DESIGN OF FAST MULTIDIMENSIONAL FILTERS BY GENETIC ALGORITHMS
Undergraduate
ABSTRACT
The need for fast multidimensional signal processing arises in many areas. One of the more demanding applications is real time visualization of medical data acquired with eg magnetic resonance imaging where large amounts of data can be generated. This data has to be reduced to relevant clinical information, either by image reconstruction and enhancement or automatic feature extraction.
Design of fast-acting multidimensional filters has been subject to research during the last three decades. Usually methods for fast filtering are based on applying a sequence of filters of lower dimensionality acquired by eg weighted low-rank approximation. Filter networks is a method to design fast multidimensional filters by decomposing multiple filters into simpler filter components in which coefficients are allowed to be sparsely scattered. Up until now, coefficient placement has been done by hand, a procedure which is time-consuming and difficult.
The aim of this thesis is to investigate whether genetic algorithms can be used to place coefficients in filter networks. A method is developed and tested on 2-D filters and the resulting filters have lower distortion values while still maintaining the same or lower number of coefficients than filters designed with previously known methods.

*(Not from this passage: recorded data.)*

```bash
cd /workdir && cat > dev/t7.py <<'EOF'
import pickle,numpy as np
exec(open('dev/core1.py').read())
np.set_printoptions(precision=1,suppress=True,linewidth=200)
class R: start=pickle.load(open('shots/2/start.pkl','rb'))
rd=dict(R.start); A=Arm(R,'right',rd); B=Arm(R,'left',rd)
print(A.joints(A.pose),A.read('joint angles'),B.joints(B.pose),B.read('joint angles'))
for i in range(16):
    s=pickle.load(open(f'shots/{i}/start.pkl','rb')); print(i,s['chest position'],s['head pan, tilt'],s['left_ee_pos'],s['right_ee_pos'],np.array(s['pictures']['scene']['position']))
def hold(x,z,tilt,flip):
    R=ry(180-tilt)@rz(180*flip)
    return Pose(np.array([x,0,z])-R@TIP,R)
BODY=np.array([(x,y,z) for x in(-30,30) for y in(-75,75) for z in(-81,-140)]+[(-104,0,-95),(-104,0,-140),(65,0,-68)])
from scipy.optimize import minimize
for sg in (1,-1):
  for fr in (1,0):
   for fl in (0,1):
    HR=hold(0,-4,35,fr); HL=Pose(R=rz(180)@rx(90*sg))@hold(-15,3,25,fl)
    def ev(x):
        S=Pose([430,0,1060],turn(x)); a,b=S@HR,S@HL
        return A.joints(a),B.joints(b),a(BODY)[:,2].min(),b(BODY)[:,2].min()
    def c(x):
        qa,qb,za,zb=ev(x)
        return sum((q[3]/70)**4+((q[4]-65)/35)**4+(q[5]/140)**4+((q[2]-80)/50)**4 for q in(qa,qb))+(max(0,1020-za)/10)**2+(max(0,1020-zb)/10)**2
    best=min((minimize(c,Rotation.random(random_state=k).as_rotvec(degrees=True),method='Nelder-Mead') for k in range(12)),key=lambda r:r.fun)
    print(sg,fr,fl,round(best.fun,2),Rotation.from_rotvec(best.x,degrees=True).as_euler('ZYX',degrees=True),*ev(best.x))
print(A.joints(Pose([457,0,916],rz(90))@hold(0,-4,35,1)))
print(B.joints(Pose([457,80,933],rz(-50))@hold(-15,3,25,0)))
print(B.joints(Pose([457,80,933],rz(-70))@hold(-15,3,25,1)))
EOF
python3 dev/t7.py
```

Introduction Multidimensional
signals are generated in a large area of applications. In health care, such
signals are used extensively and are generated with imaging techniques such as
computed tomography (CT), magnetic resonance imaging (MRI) and ultrasound
imaging. These techniques produce large data sets that has to be processed and
visualized, a process that is computationally complex and time consuming.
Improvements in imaging techniques has made it possible to acquire not only
ordinary images but e.g. 3-D ’pictures’ of the human body. With increased
dimensionality of signals, the amount of data produced and the number of
computations required for processing increases exponentially. This creates a
need for computationally efficient signal processing methods.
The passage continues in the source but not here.